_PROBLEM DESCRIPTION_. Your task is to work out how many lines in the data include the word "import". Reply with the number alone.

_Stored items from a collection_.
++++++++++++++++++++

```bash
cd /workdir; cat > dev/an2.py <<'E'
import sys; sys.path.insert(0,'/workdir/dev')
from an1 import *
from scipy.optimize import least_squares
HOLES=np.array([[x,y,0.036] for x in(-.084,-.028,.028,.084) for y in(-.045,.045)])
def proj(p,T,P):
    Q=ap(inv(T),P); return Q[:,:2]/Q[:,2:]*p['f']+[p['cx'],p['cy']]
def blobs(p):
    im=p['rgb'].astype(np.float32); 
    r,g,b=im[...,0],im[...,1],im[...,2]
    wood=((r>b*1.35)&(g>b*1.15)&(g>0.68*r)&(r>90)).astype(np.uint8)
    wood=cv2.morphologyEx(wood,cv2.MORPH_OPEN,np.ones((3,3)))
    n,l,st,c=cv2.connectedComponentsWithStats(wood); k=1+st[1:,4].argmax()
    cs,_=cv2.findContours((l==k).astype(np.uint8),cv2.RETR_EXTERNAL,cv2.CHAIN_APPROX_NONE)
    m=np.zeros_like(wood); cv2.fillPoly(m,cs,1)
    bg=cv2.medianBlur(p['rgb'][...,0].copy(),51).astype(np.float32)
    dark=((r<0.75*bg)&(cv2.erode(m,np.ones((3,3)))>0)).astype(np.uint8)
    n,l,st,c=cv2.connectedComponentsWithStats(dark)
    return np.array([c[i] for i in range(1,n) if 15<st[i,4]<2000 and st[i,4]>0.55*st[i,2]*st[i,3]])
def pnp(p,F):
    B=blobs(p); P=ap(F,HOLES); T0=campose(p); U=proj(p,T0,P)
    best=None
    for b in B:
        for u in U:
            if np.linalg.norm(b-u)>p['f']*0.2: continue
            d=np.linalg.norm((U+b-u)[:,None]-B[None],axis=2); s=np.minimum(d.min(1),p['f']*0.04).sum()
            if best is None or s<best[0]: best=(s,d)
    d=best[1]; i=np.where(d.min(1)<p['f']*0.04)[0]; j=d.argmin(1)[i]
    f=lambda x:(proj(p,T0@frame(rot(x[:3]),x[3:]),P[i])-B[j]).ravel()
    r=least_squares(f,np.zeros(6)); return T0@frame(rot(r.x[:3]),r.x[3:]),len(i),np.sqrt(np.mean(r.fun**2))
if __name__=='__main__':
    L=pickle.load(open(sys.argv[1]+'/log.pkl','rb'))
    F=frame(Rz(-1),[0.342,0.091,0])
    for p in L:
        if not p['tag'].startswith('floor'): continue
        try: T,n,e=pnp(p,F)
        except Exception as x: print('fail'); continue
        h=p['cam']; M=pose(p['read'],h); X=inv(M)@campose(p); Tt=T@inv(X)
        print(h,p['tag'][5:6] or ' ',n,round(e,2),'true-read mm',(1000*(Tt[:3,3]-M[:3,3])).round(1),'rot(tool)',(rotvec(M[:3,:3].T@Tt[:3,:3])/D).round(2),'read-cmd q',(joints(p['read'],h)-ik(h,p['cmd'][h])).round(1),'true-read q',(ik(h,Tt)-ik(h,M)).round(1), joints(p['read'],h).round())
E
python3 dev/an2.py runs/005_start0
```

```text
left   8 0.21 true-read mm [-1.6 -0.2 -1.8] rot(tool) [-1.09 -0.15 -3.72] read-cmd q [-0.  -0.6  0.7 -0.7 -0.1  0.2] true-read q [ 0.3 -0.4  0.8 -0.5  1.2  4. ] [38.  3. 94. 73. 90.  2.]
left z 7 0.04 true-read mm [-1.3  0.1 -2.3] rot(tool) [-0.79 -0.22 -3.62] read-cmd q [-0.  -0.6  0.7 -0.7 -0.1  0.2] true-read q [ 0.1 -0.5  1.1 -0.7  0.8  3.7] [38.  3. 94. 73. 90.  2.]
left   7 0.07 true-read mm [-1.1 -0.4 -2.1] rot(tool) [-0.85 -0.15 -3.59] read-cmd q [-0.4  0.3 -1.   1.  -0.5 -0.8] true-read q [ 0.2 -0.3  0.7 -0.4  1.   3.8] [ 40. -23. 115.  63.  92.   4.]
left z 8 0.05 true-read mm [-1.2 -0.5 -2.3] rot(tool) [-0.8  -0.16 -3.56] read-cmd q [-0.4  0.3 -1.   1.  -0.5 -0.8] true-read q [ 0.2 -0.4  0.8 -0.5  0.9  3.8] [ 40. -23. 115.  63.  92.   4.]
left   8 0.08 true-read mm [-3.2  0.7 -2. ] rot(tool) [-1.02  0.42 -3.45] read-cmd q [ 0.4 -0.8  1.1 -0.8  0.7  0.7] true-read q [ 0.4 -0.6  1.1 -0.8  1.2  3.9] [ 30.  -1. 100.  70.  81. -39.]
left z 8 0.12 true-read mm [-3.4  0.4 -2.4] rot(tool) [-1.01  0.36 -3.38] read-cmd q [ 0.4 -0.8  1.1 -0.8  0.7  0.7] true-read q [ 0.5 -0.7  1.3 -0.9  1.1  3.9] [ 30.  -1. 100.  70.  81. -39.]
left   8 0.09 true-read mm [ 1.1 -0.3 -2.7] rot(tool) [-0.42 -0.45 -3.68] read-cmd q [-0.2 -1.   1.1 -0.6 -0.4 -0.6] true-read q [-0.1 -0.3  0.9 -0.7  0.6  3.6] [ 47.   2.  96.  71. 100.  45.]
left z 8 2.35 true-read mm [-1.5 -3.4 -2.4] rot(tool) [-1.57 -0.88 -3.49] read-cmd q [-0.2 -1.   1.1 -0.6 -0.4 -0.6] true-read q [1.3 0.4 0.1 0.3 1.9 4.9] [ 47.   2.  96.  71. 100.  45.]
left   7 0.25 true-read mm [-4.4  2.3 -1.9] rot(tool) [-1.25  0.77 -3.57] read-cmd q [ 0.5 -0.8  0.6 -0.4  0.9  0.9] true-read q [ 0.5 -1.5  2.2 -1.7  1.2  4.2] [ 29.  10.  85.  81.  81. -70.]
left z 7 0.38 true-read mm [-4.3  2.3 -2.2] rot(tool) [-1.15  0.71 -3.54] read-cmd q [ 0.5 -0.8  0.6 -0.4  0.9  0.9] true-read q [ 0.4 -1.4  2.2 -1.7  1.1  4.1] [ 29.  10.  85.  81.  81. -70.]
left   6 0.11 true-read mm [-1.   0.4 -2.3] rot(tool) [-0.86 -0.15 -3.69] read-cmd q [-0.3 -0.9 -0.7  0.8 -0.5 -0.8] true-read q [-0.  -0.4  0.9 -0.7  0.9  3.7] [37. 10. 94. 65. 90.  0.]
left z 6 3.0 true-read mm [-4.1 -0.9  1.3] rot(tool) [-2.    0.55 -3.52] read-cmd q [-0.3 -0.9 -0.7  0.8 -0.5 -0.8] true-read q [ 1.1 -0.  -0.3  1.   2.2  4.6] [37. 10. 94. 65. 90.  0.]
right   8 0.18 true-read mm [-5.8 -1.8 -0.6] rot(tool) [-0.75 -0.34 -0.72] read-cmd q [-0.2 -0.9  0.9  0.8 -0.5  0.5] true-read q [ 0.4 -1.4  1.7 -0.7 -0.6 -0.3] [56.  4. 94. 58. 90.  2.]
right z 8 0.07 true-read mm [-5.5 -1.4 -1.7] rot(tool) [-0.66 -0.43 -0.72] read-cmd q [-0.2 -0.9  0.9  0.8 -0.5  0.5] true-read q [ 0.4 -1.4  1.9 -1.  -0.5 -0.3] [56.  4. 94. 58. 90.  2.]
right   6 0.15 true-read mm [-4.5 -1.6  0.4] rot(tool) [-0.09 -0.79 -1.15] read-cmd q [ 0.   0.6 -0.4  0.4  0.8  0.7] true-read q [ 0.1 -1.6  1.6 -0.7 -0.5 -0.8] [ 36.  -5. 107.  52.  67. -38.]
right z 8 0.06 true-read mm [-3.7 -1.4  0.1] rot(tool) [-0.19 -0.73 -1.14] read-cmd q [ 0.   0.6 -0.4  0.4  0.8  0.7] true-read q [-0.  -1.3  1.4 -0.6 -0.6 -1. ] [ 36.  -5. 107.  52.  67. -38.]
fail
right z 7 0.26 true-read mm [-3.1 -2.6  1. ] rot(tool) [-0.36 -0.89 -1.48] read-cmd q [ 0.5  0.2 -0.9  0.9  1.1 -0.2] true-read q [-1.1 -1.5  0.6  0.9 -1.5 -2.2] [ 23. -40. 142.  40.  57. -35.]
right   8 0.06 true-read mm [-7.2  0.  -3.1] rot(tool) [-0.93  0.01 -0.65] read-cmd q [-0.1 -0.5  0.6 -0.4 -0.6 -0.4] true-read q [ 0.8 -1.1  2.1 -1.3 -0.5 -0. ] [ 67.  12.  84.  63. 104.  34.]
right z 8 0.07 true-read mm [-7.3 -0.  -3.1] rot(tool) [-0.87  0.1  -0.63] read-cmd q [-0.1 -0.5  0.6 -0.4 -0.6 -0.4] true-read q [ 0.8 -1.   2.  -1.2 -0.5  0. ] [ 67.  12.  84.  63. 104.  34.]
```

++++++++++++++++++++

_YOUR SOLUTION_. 3